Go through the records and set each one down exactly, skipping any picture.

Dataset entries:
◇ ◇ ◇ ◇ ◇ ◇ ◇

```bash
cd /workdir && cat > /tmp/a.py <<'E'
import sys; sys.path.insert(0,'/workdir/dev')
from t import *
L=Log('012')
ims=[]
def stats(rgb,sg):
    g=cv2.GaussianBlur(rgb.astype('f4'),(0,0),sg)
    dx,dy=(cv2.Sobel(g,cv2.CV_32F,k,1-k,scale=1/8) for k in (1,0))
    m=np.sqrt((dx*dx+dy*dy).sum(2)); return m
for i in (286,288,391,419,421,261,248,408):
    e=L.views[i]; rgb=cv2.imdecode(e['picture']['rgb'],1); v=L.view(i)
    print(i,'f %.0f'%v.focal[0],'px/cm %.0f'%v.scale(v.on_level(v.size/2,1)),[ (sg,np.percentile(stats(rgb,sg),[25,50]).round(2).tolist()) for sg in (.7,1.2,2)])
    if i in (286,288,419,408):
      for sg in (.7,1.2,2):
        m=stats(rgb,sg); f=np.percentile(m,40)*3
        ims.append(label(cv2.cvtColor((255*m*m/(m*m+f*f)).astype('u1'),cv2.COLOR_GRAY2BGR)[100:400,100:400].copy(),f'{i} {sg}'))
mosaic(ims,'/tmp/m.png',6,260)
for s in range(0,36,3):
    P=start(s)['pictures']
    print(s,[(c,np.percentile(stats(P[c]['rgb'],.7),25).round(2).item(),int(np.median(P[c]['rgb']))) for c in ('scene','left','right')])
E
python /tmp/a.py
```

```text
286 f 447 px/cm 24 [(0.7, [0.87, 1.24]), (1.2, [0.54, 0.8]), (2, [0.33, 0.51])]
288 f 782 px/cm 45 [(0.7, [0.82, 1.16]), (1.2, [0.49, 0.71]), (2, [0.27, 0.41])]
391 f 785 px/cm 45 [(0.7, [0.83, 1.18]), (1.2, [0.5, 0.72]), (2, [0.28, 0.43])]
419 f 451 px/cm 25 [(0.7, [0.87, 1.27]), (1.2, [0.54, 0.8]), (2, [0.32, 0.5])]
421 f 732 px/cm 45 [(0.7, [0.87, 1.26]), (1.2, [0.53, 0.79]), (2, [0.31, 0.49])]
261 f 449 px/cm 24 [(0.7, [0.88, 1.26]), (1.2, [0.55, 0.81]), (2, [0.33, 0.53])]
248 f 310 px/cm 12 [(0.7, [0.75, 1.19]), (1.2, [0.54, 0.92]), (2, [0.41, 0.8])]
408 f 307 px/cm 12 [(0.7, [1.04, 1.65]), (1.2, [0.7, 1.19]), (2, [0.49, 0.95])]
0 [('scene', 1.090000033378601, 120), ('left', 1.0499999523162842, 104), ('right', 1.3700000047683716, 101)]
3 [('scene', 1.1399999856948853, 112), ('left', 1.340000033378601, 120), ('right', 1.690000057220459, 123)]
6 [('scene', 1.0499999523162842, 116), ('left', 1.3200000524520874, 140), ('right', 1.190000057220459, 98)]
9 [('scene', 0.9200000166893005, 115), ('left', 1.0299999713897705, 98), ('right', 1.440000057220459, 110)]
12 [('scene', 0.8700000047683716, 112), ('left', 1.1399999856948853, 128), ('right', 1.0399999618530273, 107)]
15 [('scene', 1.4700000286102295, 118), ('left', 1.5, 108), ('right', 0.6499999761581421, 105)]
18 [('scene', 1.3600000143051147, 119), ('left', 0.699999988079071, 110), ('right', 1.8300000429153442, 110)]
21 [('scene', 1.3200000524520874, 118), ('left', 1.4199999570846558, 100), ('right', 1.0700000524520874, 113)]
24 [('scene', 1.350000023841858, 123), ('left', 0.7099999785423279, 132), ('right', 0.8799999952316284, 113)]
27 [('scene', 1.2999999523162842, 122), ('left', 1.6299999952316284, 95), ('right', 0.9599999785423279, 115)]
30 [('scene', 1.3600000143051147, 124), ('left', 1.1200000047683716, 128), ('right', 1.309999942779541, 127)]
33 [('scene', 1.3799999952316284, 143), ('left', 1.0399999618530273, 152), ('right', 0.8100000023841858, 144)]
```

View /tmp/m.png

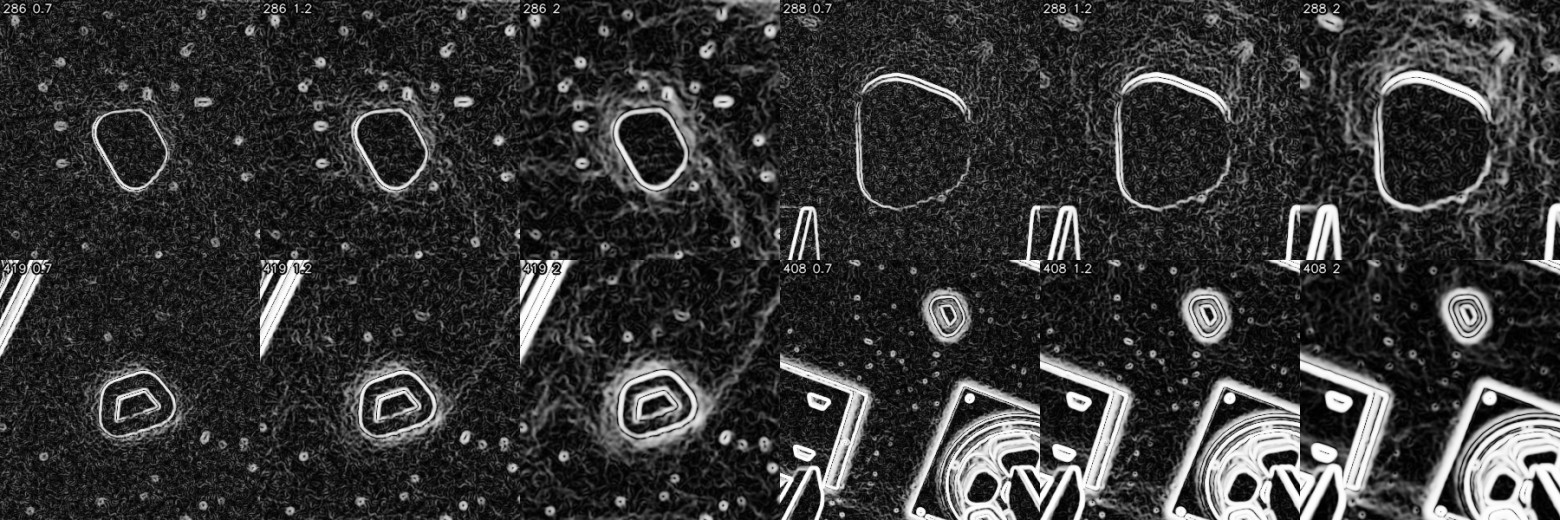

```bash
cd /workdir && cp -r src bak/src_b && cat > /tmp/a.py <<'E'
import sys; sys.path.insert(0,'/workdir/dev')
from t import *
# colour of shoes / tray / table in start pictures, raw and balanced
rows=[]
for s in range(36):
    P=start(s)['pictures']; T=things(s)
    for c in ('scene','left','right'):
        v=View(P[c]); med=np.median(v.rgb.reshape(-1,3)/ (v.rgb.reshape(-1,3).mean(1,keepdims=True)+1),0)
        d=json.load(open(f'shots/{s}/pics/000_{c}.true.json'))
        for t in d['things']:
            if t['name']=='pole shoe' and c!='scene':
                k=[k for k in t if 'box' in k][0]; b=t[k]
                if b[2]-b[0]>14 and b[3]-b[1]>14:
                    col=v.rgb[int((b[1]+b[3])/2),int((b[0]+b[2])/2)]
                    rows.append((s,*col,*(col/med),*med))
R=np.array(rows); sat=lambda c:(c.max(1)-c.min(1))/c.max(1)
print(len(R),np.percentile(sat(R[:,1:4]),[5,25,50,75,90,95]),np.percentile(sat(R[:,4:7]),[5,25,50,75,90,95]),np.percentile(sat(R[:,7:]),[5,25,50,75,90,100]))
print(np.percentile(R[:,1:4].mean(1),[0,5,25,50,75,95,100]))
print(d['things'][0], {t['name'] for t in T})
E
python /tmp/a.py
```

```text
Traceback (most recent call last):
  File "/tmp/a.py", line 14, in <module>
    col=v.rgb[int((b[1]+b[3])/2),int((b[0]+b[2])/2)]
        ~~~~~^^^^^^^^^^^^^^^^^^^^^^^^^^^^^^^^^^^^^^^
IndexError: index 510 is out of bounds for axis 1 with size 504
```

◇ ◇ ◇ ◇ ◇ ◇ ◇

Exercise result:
```bash
cd /workdir && cat > /tmp/a.py <<'E'
import sys; sys.path.insert(0,'/workdir/dev')
from t import *
L=Log('012')
ims=[]
def stats(rgb,sg):
    g=cv2.GaussianBlur(rgb.astype('f4'),(0,0),sg)
    dx,dy=(cv2.Sobel(g,cv2.CV_32F,k,1-k,scale=1/8) for k in (1,0))
    m=np.sqrt((dx*dx+dy*dy).sum(2)); return m
for i in (286,288,391,419,421,261,248,408):
    e=L.views[i]; rgb=cv2.imdecode(e['picture']['rgb'],1); v=L.view(i)
    print(i,'f %.0f'%v.focal[0],'px/cm %.0f'%v.scale(v.on_level(v.size/2,1)),[ (sg,np.percentile(stats(rgb,sg),[25,50]).round(2).tolist()) for sg in (.7,1.2,2)])
    if i in (286,288,419,408):
      for sg in (.7,1.2,2):
        m=stats(rgb,sg); f=np.percentile(m,40)*3
        ims.append(label(cv2.cvtColor((255*m*m/(m*m+f*f)).astype('u1'),cv2.COLOR_GRAY2BGR)[100:400,100:400].copy(),f'{i} {sg}'))
mosaic(ims,'/tmp/m.png',6,260)
for s in range(0,36,3):
    P=start(s)['pictures']
    print(s,[(c,np.percentile(stats(P[c]['rgb'],.7),25).round(2).item(),int(np.median(P[c]['rgb']))) for c in ('scene','left','right')])
E
python /tmp/a.py
```

```text
286 f 447 px/cm 24 [(0.7, [0.87, 1.24]), (1.2, [0.54, 0.8]), (2, [0.33, 0.51])]
288 f 782 px/cm 45 [(0.7, [0.82, 1.16]), (1.2, [0.49, 0.71]), (2, [0.27, 0.41])]
391 f 785 px/cm 45 [(0.7, [0.83, 1.18]), (1.2, [0.5, 0.72]), (2, [0.28, 0.43])]
419 f 451 px/cm 25 [(0.7, [0.87, 1.27]), (1.2, [0.54, 0.8]), (2, [0.32, 0.5])]
421 f 732 px/cm 45 [(0.7, [0.87, 1.26]), (1.2, [0.53, 0.79]), (2, [0.31, 0.49])]
261 f 449 px/cm 24 [(0.7, [0.88, 1.26]), (1.2, [0.55, 0.81]), (2, [0.33, 0.53])]
248 f 310 px/cm 12 [(0.7, [0.75, 1.19]), (1.2, [0.54, 0.92]), (2, [0.41, 0.8])]
408 f 307 px/cm 12 [(0.7, [1.04, 1.65]), (1.2, [0.7, 1.19]), (2, [0.49, 0.95])]
0 [('scene', 1.090000033378601, 120), ('left', 1.0499999523162842, 104), ('right', 1.3700000047683716, 101)]
3 [('scene', 1.1399999856948853, 112), ('left', 1.340000033378601, 120), ('right', 1.690000057220459, 123)]
6 [('scene', 1.0499999523162842, 116), ('left', 1.3200000524520874, 140), ('right', 1.190000057220459, 98)]
9 [('scene', 0.9200000166893005, 115), ('left', 1.0299999713897705, 98), ('right', 1.440000057220459, 110)]
12 [('scene', 0.8700000047683716, 112), ('left', 1.1399999856948853, 128), ('right', 1.0399999618530273, 107)]
15 [('scene', 1.4700000286102295, 118), ('left', 1.5, 108), ('right', 0.6499999761581421, 105)]
18 [('scene', 1.3600000143051147, 119), ('left', 0.699999988079071, 110), ('right', 1.8300000429153442, 110)]
21 [('scene', 1.3200000524520874, 118), ('left', 1.4199999570846558, 100), ('right', 1.0700000524520874, 113)]
24 [('scene', 1.350000023841858, 123), ('left', 0.7099999785423279, 132), ('right', 0.8799999952316284, 113)]
27 [('scene', 1.2999999523162842, 122), ('left', 1.6299999952316284, 95), ('right', 0.9599999785423279, 115)]
30 [('scene', 1.3600000143051147, 124), ('left', 1.1200000047683716, 128), ('right', 1.309999942779541, 127)]
33 [('scene', 1.3799999952316284, 143), ('left', 1.0399999618530273, 152), ('right', 0.8100000023841858, 144)]
```

View /tmp/m.png


```bash
cd /workdir && cp -r src bak/src_b && cat > /tmp/a.py <<'E'
import sys; sys.path.insert(0,'/workdir/dev')
from t import *
# colour of shoes / tray / table in start pictures, raw and balanced
rows=[]
for s in range(36):
    P=start(s)['pictures']; T=things(s)
    for c in ('scene','left','right'):
        v=View(P[c]); med=np.median(v.rgb.reshape(-1,3)/ (v.rgb.reshape(-1,3).mean(1,keepdims=True)+1),0)
        d=json.load(open(f'shots/{s}/pics/000_{c}.true.json'))
        for t in d['things']:
            if t['name']=='pole shoe' and c!='scene':
                k=[k for k in t if 'box' in k][0]; b=t[k]
                if b[2]-b[0]>14 and b[3]-b[1]>14:
                    col=v.rgb[int((b[1]+b[3])/2),int((b[0]+b[2])/2)]
                    rows.append((s,*col,*(col/med),*med))
R=np.array(rows); sat=lambda c:(c.max(1)-c.min(1))/c.max(1)
print(len(R),np.percentile(sat(R[:,1:4]),[5,25,50,75,90,95]),np.percentile(sat(R[:,4:7]),[5,25,50,75,90,95]),np.percentile(sat(R[:,7:]),[5,25,50,75,90,100]))
print(np.percentile(R[:,1:4].mean(1),[0,5,25,50,75,95,100]))
print(d['things'][0], {t['name'] for t in T})
E
python /tmp/a.py
```

```text
Traceback (most recent call last):
  File "/tmp/a.py", line 14, in <module>
    col=v.rgb[int((b[1]+b[3])/2),int((b[0]+b[2])/2)]
        ~~~~~^^^^^^^^^^^^^^^^^^^^^^^^^^^^^^^^^^^^^^^
IndexError: index 510 is out of bounds for axis 1 with size 504
```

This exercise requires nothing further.